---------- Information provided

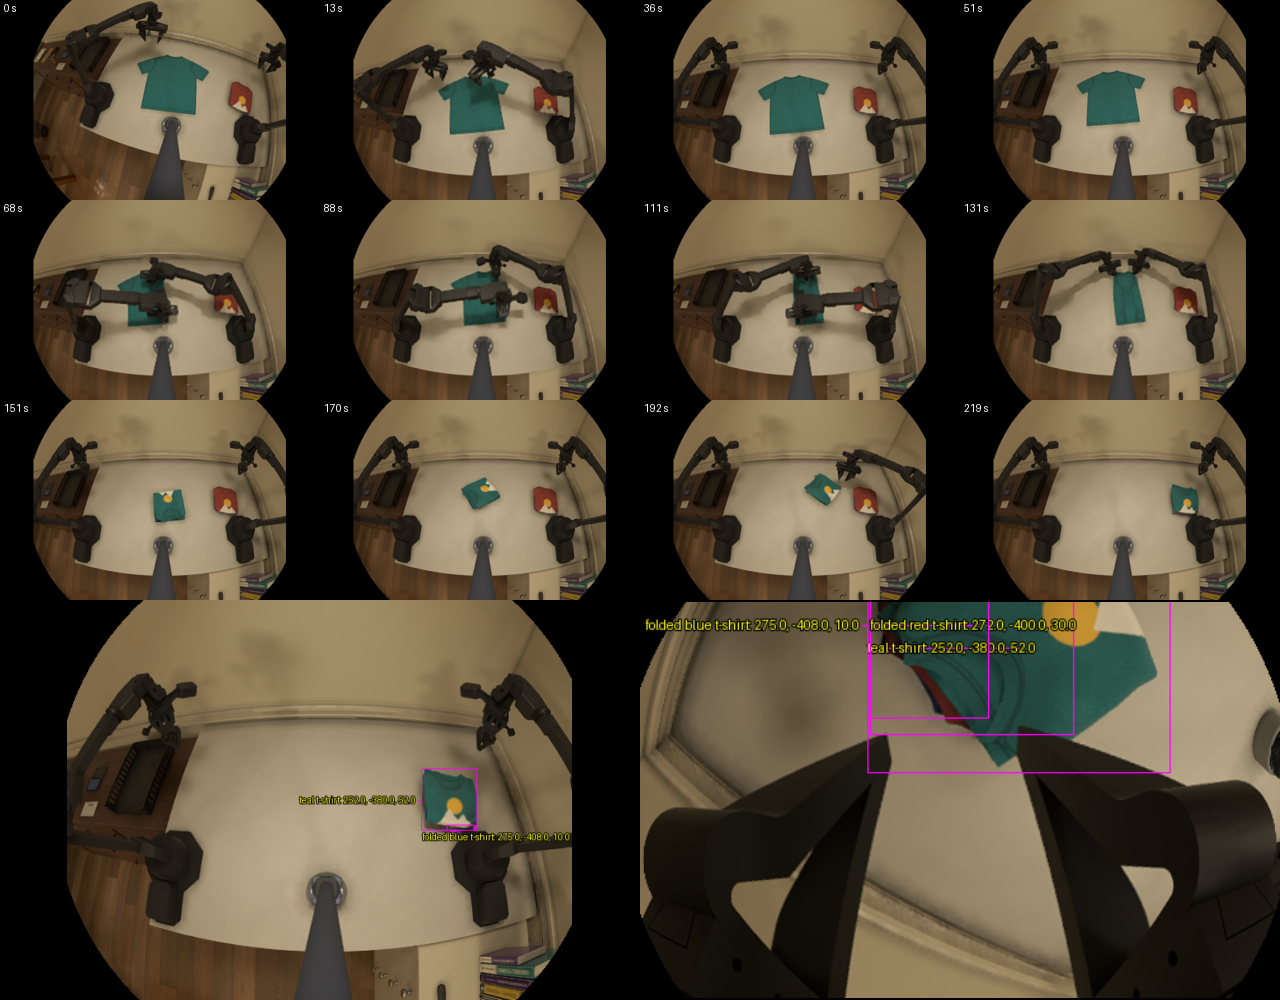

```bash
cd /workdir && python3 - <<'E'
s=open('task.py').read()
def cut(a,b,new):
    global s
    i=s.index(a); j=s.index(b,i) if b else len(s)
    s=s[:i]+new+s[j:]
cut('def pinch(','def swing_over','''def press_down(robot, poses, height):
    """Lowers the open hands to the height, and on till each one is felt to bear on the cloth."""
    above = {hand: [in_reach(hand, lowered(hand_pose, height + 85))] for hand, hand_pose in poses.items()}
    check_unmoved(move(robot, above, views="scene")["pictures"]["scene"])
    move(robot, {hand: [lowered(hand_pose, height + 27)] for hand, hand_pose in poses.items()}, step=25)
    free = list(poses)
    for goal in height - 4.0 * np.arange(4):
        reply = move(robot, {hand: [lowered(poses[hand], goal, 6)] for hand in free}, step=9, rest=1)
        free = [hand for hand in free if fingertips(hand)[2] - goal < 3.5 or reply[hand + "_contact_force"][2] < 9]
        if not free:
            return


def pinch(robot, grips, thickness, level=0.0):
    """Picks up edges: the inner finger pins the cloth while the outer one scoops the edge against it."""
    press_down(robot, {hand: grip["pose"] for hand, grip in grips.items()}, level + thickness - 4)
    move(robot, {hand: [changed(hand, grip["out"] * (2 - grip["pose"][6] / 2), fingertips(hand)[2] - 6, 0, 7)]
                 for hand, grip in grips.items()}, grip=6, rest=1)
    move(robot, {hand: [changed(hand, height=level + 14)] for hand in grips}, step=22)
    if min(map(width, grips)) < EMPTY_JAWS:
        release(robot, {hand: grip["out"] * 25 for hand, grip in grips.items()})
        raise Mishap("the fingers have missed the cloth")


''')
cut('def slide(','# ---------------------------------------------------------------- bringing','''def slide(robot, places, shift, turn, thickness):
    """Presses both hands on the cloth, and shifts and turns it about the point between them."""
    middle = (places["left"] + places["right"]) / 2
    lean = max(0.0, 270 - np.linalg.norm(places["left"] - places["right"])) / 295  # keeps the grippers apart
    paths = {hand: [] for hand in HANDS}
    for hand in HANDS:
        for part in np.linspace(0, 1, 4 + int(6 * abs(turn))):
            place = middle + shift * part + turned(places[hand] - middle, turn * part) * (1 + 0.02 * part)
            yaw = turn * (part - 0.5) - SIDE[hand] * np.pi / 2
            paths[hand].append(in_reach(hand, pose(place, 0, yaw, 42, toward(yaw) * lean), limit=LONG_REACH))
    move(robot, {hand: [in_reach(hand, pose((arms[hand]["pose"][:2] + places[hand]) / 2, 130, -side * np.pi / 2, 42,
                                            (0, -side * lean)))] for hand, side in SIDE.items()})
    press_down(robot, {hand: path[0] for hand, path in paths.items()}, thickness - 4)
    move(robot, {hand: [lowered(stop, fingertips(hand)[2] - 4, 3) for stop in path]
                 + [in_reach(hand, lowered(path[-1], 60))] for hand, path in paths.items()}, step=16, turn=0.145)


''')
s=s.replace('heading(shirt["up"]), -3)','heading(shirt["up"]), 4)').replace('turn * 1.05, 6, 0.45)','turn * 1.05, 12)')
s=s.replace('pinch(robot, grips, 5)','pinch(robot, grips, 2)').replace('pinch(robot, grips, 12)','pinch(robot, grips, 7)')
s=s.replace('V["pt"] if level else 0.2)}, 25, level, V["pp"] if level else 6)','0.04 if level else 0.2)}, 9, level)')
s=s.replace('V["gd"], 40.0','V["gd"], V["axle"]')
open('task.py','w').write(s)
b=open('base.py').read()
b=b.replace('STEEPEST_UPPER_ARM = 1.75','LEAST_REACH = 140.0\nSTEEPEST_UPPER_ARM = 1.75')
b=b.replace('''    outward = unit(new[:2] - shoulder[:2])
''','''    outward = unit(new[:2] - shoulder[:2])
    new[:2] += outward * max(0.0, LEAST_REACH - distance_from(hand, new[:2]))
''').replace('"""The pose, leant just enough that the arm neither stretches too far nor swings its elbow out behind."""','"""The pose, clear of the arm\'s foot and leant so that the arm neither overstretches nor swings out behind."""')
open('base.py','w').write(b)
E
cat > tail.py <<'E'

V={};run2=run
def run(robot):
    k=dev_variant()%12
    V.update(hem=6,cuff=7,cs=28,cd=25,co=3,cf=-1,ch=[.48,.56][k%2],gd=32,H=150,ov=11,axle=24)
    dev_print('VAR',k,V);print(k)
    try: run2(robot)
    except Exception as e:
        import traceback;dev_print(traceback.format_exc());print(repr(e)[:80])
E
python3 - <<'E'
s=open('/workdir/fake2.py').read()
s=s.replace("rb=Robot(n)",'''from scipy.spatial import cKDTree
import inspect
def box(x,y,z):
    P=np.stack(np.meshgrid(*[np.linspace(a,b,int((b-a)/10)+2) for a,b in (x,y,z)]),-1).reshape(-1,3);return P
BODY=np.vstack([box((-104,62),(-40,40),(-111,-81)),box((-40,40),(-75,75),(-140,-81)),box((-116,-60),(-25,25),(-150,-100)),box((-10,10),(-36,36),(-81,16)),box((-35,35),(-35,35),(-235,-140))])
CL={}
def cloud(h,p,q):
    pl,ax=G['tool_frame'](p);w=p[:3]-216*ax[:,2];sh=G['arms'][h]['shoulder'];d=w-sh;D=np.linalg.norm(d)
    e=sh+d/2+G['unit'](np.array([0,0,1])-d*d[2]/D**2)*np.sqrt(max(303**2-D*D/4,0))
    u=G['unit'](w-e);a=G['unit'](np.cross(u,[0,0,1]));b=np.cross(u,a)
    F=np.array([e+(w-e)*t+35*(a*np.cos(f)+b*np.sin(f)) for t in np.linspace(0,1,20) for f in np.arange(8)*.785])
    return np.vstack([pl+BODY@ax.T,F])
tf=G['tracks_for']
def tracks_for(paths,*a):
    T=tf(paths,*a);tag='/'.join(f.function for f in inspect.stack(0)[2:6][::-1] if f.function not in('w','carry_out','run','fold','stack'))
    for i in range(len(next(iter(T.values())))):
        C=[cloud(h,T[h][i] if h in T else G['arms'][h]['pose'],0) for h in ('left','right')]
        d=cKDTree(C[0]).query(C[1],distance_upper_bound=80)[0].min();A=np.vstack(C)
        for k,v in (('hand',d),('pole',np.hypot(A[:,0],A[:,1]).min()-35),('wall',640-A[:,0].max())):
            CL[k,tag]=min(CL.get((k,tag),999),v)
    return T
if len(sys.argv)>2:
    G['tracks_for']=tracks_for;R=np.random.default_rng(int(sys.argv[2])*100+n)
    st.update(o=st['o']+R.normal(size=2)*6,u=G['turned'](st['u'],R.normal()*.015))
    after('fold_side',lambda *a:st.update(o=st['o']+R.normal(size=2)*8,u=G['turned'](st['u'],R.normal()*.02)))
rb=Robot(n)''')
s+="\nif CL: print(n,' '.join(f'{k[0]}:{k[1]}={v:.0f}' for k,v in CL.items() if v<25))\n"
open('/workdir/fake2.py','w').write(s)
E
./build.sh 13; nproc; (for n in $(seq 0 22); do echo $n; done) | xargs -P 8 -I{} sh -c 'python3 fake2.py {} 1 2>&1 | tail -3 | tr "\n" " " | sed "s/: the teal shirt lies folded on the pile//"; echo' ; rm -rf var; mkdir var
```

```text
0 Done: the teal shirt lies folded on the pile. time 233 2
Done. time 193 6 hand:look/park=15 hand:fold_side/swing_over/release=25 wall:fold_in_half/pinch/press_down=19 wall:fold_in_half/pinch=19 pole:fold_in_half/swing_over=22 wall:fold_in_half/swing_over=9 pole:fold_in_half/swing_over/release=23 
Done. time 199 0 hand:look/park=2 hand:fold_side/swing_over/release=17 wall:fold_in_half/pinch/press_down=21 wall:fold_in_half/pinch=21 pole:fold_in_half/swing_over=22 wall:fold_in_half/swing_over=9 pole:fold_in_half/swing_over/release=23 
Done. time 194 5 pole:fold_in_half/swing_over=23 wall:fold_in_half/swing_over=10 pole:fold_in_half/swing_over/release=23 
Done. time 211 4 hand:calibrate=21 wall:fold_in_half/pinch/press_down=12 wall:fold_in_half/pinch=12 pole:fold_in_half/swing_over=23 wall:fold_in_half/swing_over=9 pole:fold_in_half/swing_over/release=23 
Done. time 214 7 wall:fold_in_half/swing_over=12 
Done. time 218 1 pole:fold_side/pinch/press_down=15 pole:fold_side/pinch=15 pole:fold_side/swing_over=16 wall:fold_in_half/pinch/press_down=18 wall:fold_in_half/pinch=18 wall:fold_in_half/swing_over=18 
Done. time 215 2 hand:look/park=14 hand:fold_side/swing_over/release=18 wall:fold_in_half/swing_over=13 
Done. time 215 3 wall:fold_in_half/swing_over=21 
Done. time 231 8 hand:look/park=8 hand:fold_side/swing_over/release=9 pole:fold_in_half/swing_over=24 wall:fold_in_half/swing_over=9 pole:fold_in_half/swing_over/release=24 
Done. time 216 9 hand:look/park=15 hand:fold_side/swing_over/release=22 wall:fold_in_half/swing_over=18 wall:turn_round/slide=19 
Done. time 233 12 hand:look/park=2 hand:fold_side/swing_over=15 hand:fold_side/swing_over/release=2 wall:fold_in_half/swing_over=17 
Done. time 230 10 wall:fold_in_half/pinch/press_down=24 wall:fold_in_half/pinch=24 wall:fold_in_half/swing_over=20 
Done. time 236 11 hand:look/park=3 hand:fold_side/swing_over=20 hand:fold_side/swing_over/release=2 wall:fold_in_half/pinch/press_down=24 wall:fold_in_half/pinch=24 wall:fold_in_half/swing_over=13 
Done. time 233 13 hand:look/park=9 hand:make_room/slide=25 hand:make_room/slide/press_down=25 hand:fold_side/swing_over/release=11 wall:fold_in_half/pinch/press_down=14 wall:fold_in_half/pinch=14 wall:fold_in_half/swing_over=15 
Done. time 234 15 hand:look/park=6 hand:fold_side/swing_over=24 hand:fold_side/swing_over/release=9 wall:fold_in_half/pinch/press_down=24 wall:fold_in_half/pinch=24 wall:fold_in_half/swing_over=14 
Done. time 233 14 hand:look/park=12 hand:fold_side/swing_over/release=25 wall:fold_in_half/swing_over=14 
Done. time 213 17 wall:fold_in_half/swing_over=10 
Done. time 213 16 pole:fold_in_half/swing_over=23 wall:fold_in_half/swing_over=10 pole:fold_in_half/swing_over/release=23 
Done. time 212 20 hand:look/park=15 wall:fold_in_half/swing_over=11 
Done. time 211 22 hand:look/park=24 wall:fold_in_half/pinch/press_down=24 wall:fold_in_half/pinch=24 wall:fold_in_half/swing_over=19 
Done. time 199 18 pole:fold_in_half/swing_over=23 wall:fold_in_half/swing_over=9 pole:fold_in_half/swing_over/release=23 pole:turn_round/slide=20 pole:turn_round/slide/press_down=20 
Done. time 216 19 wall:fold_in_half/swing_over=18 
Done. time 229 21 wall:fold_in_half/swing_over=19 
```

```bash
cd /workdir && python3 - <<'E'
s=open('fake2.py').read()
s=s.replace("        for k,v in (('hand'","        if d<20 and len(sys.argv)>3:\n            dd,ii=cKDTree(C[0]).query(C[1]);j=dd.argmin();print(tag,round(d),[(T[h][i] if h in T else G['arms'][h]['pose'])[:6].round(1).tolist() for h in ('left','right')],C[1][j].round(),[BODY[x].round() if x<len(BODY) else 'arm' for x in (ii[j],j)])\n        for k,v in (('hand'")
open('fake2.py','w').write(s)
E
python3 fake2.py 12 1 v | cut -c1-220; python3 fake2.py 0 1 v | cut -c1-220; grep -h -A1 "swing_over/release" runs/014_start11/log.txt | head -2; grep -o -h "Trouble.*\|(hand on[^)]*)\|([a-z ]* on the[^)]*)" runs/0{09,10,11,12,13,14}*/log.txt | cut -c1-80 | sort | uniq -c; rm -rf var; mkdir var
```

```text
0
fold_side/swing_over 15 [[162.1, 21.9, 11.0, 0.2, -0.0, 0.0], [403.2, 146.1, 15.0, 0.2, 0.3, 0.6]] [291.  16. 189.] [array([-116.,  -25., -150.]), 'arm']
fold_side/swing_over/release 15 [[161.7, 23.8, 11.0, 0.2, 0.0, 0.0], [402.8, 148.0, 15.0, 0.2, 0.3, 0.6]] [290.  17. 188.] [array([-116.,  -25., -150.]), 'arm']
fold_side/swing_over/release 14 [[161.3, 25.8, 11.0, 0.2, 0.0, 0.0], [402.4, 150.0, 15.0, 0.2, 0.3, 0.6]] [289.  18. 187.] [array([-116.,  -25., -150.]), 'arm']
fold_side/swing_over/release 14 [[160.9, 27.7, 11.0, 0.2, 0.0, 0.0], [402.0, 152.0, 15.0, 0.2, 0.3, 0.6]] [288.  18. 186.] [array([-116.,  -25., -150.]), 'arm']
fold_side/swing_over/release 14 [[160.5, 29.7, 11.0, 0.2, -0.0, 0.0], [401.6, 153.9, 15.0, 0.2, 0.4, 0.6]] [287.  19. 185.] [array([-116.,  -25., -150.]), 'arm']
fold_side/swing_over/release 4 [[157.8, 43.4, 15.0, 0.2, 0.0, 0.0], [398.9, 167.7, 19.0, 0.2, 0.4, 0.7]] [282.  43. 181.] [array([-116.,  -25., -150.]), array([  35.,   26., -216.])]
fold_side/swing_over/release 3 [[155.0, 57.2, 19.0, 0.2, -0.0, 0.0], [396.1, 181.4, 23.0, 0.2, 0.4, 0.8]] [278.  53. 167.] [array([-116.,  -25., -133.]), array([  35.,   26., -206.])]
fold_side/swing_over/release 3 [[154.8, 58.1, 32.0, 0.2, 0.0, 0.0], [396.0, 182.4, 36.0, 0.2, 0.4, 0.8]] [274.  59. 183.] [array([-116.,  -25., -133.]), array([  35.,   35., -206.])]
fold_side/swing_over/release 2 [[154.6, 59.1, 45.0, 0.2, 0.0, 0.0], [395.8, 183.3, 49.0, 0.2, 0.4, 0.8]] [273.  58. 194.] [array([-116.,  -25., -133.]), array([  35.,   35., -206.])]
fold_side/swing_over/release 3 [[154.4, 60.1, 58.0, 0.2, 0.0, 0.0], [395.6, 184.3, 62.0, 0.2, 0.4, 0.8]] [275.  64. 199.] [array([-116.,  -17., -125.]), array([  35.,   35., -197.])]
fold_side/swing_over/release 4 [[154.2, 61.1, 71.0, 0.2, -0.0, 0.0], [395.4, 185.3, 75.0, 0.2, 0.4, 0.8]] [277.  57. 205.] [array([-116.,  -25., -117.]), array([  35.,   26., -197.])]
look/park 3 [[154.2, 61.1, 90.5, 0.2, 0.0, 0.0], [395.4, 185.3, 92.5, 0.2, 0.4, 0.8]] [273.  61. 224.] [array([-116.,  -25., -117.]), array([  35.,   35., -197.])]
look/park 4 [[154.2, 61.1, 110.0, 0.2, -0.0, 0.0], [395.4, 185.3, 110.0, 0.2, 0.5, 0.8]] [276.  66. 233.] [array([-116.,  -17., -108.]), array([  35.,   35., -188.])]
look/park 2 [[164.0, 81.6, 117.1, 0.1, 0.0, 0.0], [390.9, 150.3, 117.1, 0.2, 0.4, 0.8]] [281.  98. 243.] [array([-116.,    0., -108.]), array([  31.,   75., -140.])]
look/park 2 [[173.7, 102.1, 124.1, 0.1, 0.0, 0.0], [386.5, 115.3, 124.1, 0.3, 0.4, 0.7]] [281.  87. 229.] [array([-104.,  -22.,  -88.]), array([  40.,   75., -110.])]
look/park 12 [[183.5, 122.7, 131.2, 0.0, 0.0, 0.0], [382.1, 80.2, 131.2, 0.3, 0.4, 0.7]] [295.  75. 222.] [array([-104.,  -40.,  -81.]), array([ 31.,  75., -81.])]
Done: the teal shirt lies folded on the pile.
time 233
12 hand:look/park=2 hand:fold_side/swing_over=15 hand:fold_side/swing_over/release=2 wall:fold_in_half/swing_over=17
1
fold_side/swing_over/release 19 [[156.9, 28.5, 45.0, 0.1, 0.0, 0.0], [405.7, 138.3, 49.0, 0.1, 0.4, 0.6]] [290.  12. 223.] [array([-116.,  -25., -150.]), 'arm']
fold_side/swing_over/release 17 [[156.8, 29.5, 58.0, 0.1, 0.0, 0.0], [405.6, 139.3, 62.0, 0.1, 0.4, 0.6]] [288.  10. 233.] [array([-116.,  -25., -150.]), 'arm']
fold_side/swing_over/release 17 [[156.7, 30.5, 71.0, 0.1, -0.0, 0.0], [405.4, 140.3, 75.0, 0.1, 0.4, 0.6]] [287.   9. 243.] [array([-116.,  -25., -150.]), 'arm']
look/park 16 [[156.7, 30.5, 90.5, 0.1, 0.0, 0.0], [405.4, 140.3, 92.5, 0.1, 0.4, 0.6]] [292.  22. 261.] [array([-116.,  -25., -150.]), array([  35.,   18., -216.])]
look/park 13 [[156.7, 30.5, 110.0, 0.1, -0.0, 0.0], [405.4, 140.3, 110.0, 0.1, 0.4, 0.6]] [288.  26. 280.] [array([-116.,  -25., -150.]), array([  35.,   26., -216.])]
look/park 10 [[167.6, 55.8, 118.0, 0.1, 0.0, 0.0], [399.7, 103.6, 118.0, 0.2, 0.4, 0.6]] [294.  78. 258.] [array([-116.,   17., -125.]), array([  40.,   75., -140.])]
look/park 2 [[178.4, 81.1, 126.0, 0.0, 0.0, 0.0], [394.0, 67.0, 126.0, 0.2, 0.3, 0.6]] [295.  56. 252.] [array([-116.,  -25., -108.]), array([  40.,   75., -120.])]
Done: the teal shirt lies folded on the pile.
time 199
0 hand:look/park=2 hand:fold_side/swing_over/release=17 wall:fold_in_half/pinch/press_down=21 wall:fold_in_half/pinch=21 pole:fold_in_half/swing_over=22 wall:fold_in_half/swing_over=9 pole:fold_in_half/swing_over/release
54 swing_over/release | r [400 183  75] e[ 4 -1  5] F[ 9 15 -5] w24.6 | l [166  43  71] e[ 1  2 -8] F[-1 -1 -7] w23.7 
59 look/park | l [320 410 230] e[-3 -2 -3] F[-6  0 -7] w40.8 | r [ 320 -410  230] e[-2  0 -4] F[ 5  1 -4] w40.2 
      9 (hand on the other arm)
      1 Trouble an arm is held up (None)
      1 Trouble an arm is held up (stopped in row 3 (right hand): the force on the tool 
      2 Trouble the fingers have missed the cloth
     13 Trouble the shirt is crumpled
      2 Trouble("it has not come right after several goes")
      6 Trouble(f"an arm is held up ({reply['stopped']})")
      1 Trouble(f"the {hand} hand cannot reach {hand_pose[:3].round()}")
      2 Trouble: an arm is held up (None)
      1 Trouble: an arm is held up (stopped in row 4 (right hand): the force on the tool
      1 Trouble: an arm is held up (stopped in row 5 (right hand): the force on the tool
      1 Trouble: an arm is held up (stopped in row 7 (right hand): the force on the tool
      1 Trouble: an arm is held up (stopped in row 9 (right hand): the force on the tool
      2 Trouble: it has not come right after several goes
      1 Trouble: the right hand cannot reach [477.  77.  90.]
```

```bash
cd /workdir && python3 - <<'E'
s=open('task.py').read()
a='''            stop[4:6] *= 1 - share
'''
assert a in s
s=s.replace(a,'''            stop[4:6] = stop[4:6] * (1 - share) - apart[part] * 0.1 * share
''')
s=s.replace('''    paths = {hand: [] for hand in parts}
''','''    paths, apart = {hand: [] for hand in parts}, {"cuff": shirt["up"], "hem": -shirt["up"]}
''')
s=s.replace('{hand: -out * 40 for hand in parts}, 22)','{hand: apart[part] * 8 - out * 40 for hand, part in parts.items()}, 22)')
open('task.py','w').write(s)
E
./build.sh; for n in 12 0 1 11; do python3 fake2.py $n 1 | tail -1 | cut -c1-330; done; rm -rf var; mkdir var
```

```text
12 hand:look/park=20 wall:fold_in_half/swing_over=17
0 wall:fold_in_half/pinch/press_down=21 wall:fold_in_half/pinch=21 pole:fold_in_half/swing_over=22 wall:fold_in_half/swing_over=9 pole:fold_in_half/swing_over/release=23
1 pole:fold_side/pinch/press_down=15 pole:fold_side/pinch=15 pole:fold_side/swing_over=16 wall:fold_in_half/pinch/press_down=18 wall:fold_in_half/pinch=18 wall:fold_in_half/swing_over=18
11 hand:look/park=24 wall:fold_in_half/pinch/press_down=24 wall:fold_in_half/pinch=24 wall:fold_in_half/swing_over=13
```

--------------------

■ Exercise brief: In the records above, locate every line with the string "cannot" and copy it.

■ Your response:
      1 Trouble(f"the {hand} hand cannot reach {hand_pose[:3].round()}")
      1 Trouble: the right hand cannot reach [477.  77.  90.]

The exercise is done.